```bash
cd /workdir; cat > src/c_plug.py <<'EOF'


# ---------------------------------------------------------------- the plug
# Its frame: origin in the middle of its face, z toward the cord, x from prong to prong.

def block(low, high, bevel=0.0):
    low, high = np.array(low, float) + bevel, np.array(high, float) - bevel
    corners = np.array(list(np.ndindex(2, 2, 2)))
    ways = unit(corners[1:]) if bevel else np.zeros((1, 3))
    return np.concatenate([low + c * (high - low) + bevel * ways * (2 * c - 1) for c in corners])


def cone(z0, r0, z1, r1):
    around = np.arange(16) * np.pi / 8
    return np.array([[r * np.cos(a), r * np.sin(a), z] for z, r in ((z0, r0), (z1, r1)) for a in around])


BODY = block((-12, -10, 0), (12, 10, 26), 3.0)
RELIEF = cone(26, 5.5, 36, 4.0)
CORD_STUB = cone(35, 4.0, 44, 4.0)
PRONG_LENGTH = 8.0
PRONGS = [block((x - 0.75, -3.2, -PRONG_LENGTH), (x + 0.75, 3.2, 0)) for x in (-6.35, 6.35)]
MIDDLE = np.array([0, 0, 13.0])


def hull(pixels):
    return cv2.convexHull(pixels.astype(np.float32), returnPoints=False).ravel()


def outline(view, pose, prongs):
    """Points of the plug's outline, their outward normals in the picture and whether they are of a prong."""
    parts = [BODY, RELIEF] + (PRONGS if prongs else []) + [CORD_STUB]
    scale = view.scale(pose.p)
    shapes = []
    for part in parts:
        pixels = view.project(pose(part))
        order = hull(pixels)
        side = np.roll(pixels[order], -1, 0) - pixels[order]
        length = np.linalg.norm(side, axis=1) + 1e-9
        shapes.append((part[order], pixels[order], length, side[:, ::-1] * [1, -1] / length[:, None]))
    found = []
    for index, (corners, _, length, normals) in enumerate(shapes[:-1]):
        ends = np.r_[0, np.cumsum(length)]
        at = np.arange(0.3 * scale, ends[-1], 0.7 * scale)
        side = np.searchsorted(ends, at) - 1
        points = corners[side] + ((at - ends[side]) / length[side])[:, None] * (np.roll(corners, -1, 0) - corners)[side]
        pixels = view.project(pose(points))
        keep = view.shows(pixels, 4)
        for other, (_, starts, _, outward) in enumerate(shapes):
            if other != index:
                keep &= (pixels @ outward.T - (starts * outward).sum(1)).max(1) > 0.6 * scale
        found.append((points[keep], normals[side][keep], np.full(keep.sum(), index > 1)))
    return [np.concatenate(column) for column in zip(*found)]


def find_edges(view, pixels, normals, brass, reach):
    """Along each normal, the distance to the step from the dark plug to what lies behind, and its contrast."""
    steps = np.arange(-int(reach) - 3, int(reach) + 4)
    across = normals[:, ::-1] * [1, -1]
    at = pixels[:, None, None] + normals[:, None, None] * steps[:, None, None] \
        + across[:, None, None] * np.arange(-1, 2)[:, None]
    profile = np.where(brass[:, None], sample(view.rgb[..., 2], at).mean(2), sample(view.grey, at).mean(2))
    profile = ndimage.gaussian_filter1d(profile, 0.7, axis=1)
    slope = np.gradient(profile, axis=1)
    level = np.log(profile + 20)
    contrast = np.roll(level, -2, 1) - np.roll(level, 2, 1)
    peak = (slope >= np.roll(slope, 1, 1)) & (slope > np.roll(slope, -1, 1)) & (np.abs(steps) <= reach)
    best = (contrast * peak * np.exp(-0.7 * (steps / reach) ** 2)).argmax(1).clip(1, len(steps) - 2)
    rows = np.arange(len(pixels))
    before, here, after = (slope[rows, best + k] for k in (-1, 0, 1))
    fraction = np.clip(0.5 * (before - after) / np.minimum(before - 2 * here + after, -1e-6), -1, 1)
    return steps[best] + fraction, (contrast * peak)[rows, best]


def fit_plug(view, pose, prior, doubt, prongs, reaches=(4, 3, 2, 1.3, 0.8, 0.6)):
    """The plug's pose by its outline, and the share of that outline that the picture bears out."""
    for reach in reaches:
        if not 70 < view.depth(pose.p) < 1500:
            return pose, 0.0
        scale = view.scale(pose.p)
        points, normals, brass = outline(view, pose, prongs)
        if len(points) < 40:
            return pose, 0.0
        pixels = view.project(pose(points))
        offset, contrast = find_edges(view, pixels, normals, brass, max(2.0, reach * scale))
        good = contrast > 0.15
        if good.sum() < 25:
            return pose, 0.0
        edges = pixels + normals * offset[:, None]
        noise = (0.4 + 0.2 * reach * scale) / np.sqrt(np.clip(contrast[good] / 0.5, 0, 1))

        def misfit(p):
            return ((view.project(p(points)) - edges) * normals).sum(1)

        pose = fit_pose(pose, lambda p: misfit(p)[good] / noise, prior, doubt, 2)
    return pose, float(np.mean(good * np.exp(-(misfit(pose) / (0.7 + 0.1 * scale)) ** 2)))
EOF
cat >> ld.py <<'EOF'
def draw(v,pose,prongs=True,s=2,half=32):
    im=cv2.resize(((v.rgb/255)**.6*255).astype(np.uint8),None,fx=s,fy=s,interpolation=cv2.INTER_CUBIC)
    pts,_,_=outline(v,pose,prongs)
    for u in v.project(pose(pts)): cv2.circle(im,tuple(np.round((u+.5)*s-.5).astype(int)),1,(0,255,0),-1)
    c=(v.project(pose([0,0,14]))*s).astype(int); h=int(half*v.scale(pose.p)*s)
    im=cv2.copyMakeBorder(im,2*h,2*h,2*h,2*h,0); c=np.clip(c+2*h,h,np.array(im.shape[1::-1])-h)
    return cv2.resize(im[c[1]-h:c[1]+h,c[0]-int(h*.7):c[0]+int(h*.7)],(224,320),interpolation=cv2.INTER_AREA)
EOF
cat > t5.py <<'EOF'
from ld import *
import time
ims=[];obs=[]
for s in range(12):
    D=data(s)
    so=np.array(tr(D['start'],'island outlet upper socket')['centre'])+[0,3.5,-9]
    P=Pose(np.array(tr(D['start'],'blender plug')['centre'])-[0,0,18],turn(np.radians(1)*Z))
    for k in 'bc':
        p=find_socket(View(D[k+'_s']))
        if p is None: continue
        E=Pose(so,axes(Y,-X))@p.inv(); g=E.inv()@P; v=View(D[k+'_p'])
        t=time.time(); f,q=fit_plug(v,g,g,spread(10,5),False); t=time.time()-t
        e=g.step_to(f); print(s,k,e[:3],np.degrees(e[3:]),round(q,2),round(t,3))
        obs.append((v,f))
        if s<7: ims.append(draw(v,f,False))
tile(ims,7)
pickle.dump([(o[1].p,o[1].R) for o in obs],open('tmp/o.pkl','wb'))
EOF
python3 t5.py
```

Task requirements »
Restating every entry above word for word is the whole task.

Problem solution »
```bash
cd /workdir; cat > src/c_plug.py <<'EOF'


# ---------------------------------------------------------------- the plug
# Its frame: origin in the middle of its face, z toward the cord, x from prong to prong.

def block(low, high, bevel=0.0):
    low, high = np.array(low, float) + bevel, np.array(high, float) - bevel
    corners = np.array(list(np.ndindex(2, 2, 2)))
    ways = unit(corners[1:]) if bevel else np.zeros((1, 3))
    return np.concatenate([low + c * (high - low) + bevel * ways * (2 * c - 1) for c in corners])


def cone(z0, r0, z1, r1):
    around = np.arange(16) * np.pi / 8
    return np.array([[r * np.cos(a), r * np.sin(a), z] for z, r in ((z0, r0), (z1, r1)) for a in around])


BODY = block((-12, -10, 0), (12, 10, 26), 3.0)
RELIEF = cone(26, 5.5, 36, 4.0)
CORD_STUB = cone(35, 4.0, 44, 4.0)
PRONG_LENGTH = 8.0
PRONGS = [block((x - 0.75, -3.2, -PRONG_LENGTH), (x + 0.75, 3.2, 0)) for x in (-6.35, 6.35)]
MIDDLE = np.array([0, 0, 13.0])


def hull(pixels):
    return cv2.convexHull(pixels.astype(np.float32), returnPoints=False).ravel()


def outline(view, pose, prongs):
    """Points of the plug's outline, their outward normals in the picture and whether they are of a prong."""
    parts = [BODY, RELIEF] + (PRONGS if prongs else []) + [CORD_STUB]
    scale = view.scale(pose.p)
    shapes = []
    for part in parts:
        pixels = view.project(pose(part))
        order = hull(pixels)
        side = np.roll(pixels[order], -1, 0) - pixels[order]
        length = np.linalg.norm(side, axis=1) + 1e-9
        shapes.append((part[order], pixels[order], length, side[:, ::-1] * [1, -1] / length[:, None]))
    found = []
    for index, (corners, _, length, normals) in enumerate(shapes[:-1]):
        ends = np.r_[0, np.cumsum(length)]
        at = np.arange(0.3 * scale, ends[-1], 0.7 * scale)
        side = np.searchsorted(ends, at) - 1
        points = corners[side] + ((at - ends[side]) / length[side])[:, None] * (np.roll(corners, -1, 0) - corners)[side]
        pixels = view.project(pose(points))
        keep = view.shows(pixels, 4)
        for other, (_, starts, _, outward) in enumerate(shapes):
            if other != index:
                keep &= (pixels @ outward.T - (starts * outward).sum(1)).max(1) > 0.6 * scale
        found.append((points[keep], normals[side][keep], np.full(keep.sum(), index > 1)))
    return [np.concatenate(column) for column in zip(*found)]


def find_edges(view, pixels, normals, brass, reach):
    """Along each normal, the distance to the step from the dark plug to what lies behind, and its contrast."""
    steps = np.arange(-int(reach) - 3, int(reach) + 4)
    across = normals[:, ::-1] * [1, -1]
    at = pixels[:, None, None] + normals[:, None, None] * steps[:, None, None] \
        + across[:, None, None] * np.arange(-1, 2)[:, None]
    profile = np.where(brass[:, None], sample(view.rgb[..., 2], at).mean(2), sample(view.grey, at).mean(2))
    profile = ndimage.gaussian_filter1d(profile, 0.7, axis=1)
    slope = np.gradient(profile, axis=1)
    level = np.log(profile + 20)
    contrast = np.roll(level, -2, 1) - np.roll(level, 2, 1)
    peak = (slope >= np.roll(slope, 1, 1)) & (slope > np.roll(slope, -1, 1)) & (np.abs(steps) <= reach)
    best = (contrast * peak * np.exp(-0.7 * (steps / reach) ** 2)).argmax(1).clip(1, len(steps) - 2)
    rows = np.arange(len(pixels))
    before, here, after = (slope[rows, best + k] for k in (-1, 0, 1))
    fraction = np.clip(0.5 * (before - after) / np.minimum(before - 2 * here + after, -1e-6), -1, 1)
    return steps[best] + fraction, (contrast * peak)[rows, best]


def fit_plug(view, pose, prior, doubt, prongs, reaches=(4, 3, 2, 1.3, 0.8, 0.6)):
    """The plug's pose by its outline, and the share of that outline that the picture bears out."""
    for reach in reaches:
        if not 70 < view.depth(pose.p) < 1500:
            return pose, 0.0
        scale = view.scale(pose.p)
        points, normals, brass = outline(view, pose, prongs)
        if len(points) < 40:
            return pose, 0.0
        pixels = view.project(pose(points))
        offset, contrast = find_edges(view, pixels, normals, brass, max(2.0, reach * scale))
        good = contrast > 0.15
        if good.sum() < 25:
            return pose, 0.0
        edges = pixels + normals * offset[:, None]
        noise = (0.4 + 0.2 * reach * scale) / np.sqrt(np.clip(contrast[good] / 0.5, 0, 1))

        def misfit(p):
            return ((view.project(p(points)) - edges) * normals).sum(1)

        pose = fit_pose(pose, lambda p: misfit(p)[good] / noise, prior, doubt, 2)
    return pose, float(np.mean(good * np.exp(-(misfit(pose) / (0.7 + 0.1 * scale)) ** 2)))
EOF
cat >> ld.py <<'EOF'
def draw(v,pose,prongs=True,s=2,half=32):
    im=cv2.resize(((v.rgb/255)**.6*255).astype(np.uint8),None,fx=s,fy=s,interpolation=cv2.INTER_CUBIC)
    pts,_,_=outline(v,pose,prongs)
    for u in v.project(pose(pts)): cv2.circle(im,tuple(np.round((u+.5)*s-.5).astype(int)),1,(0,255,0),-1)
    c=(v.project(pose([0,0,14]))*s).astype(int); h=int(half*v.scale(pose.p)*s)
    im=cv2.copyMakeBorder(im,2*h,2*h,2*h,2*h,0); c=np.clip(c+2*h,h,np.array(im.shape[1::-1])-h)
    return cv2.resize(im[c[1]-h:c[1]+h,c[0]-int(h*.7):c[0]+int(h*.7)],(224,320),interpolation=cv2.INTER_AREA)
EOF
cat > t5.py <<'EOF'
from ld import *
import time
ims=[];obs=[]
for s in range(12):
    D=data(s)
    so=np.array(tr(D['start'],'island outlet upper socket')['centre'])+[0,3.5,-9]
    P=Pose(np.array(tr(D['start'],'blender plug')['centre'])-[0,0,18],turn(np.radians(1)*Z))
    for k in 'bc':
        p=find_socket(View(D[k+'_s']))
        if p is None: continue
        E=Pose(so,axes(Y,-X))@p.inv(); g=E.inv()@P; v=View(D[k+'_p'])
        t=time.time(); f,q=fit_plug(v,g,g,spread(10,5),False); t=time.time()-t
        e=g.step_to(f); print(s,k,e[:3],np.degrees(e[3:]),round(q,2),round(t,3))
        obs.append((v,f))
        if s<7: ims.append(draw(v,f,False))
tile(ims,7)
pickle.dump([(o[1].p,o[1].R) for o in obs],open('tmp/o.pkl','wb'))
EOF
python3 t5.py
```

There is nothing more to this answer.